Government launches ‘The Skills Toolkit’
A new online learning platform was launched today by Education Secretary, Gavin Williamson, to help people while they are asked to stay at home.
The Skills Toolkit is made up of free online resources to help improve digital and numeracy skills to and allows furloughed employees in particular the opportunity to keep up their skills development while at home. Digital courses include tools for using email and social media more effectively at work, to creating online content developed by the University of Leeds and the Institute of Coding, to understand the Fundamentals of Digital Marketing from Google Digital Garage, as well as Open University courses. All courses are free, online and flexible, so people can work through them at their own pace.

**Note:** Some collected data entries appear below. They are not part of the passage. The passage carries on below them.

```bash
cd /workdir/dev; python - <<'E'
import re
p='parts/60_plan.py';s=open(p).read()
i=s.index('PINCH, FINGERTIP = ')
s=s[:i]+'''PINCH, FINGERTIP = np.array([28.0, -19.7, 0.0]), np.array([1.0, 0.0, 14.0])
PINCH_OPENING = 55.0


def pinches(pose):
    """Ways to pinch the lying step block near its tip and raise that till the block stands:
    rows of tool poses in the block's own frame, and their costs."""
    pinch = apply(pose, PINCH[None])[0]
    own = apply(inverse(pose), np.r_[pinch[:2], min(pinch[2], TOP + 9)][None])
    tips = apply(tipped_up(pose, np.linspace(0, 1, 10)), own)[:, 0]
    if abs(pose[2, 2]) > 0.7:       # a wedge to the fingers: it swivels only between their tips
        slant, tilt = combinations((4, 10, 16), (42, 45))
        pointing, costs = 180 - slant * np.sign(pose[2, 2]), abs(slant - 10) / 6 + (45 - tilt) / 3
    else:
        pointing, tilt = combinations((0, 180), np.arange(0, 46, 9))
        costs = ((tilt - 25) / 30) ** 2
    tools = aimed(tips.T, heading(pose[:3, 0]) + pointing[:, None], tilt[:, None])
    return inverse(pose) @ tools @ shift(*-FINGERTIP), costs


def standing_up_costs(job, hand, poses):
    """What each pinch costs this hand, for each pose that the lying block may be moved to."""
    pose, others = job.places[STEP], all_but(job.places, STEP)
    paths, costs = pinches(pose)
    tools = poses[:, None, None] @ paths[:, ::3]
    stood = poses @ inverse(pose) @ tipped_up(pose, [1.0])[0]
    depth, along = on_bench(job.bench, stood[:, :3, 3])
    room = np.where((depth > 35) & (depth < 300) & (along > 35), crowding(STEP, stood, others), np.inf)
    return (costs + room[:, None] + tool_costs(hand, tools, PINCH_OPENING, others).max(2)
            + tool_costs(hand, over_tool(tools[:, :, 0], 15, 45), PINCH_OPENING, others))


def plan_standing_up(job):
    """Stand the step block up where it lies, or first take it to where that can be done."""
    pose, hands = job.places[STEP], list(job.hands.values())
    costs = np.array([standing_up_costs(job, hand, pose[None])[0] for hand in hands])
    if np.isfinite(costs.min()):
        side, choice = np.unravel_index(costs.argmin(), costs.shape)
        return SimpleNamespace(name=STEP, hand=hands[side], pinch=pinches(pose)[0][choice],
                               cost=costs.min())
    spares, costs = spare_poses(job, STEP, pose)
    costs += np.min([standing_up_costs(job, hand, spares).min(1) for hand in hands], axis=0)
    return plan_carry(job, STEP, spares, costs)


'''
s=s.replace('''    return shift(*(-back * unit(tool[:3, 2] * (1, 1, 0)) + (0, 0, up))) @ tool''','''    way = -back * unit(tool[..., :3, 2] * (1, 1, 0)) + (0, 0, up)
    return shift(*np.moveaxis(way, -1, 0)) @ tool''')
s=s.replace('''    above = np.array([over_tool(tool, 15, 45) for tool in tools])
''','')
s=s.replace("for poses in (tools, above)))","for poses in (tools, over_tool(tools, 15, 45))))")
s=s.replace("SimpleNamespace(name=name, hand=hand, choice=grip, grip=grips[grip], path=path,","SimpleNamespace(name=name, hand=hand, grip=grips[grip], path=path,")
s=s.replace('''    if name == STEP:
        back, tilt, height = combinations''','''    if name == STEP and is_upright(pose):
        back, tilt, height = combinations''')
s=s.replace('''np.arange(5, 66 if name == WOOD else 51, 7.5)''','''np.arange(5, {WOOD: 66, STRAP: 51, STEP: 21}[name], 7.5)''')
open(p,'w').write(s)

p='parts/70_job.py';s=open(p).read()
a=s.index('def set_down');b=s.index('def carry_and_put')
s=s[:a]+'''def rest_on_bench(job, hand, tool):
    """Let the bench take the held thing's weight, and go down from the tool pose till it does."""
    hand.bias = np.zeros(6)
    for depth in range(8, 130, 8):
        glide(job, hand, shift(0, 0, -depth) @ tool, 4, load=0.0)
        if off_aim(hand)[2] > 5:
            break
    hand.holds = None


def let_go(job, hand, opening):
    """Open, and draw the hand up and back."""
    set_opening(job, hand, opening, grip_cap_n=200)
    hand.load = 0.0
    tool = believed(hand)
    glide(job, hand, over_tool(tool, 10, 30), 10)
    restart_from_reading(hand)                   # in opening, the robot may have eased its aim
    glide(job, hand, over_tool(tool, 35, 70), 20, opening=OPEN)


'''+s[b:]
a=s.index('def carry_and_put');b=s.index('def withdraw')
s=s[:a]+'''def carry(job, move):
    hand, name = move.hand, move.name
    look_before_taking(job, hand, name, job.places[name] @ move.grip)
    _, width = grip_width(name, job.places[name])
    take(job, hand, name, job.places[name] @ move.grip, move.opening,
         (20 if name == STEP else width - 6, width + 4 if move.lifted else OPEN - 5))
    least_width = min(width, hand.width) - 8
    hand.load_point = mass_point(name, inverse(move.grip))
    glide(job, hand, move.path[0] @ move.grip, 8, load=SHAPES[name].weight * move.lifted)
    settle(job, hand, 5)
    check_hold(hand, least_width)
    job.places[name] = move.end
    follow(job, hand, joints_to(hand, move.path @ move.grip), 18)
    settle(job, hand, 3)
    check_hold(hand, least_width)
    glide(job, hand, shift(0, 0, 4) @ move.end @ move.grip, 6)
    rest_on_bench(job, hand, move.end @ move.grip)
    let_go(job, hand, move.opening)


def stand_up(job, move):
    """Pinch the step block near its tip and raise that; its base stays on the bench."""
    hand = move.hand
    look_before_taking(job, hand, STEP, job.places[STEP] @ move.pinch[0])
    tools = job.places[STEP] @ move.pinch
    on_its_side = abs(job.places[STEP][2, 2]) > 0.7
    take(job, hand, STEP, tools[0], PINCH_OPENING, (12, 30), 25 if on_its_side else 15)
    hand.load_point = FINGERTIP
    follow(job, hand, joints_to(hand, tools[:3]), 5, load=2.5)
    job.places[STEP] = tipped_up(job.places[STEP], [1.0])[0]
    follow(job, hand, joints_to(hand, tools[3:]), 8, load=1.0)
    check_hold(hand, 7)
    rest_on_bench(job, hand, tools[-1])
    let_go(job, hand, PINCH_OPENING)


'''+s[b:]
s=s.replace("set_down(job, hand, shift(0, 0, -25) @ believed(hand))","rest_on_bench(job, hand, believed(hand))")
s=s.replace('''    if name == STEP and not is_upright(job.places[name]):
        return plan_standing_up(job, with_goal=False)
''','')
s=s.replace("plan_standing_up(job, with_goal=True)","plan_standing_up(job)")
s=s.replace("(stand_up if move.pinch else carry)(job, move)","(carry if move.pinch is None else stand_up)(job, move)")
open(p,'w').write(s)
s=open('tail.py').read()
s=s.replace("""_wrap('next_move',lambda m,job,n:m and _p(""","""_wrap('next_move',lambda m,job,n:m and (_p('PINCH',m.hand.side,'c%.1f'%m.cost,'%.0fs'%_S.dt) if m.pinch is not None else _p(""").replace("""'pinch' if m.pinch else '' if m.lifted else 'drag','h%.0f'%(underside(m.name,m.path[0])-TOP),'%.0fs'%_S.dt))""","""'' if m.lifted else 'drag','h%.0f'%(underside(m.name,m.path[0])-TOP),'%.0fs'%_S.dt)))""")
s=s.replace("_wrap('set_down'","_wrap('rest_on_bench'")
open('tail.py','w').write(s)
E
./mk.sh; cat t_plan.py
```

The internet is being used increasingly across all areas of life as technology offers a number of benefits to the individual which those who are digitally excluded miss out on, such as online shopping, banking, medical appointments. These skills are needed more than ever in the current climate. In terms of earnings and employability benefits, the Skills Funding Agency’s research estimates that within the next 10 to 20 years, 90% of jobs will require some sort of digital skills. Research by Lloyds Bank estimates that half of those online indicated that the internet had helped them find a job.
This also highlights that the digitally excluded will be increasingly at a disadvantage unless they are specifically catered for. The ONS published a report which stated that there were still 5.3 million adults in the UK (10% of the adult UK population) who were non-internet users, i.e. had never used the internet or hadn’t used it in the three months prior. BSG commissioned ComRes to look at reasons for digital exclusion. A significant proportion (around 70%) said they didn’t know how to use or didn’t have the skills to use the internet. Many tended to see it as too complicated or difficult to learn. The BSG welcomes all steps being taken by Government to bridge the gap and get people online.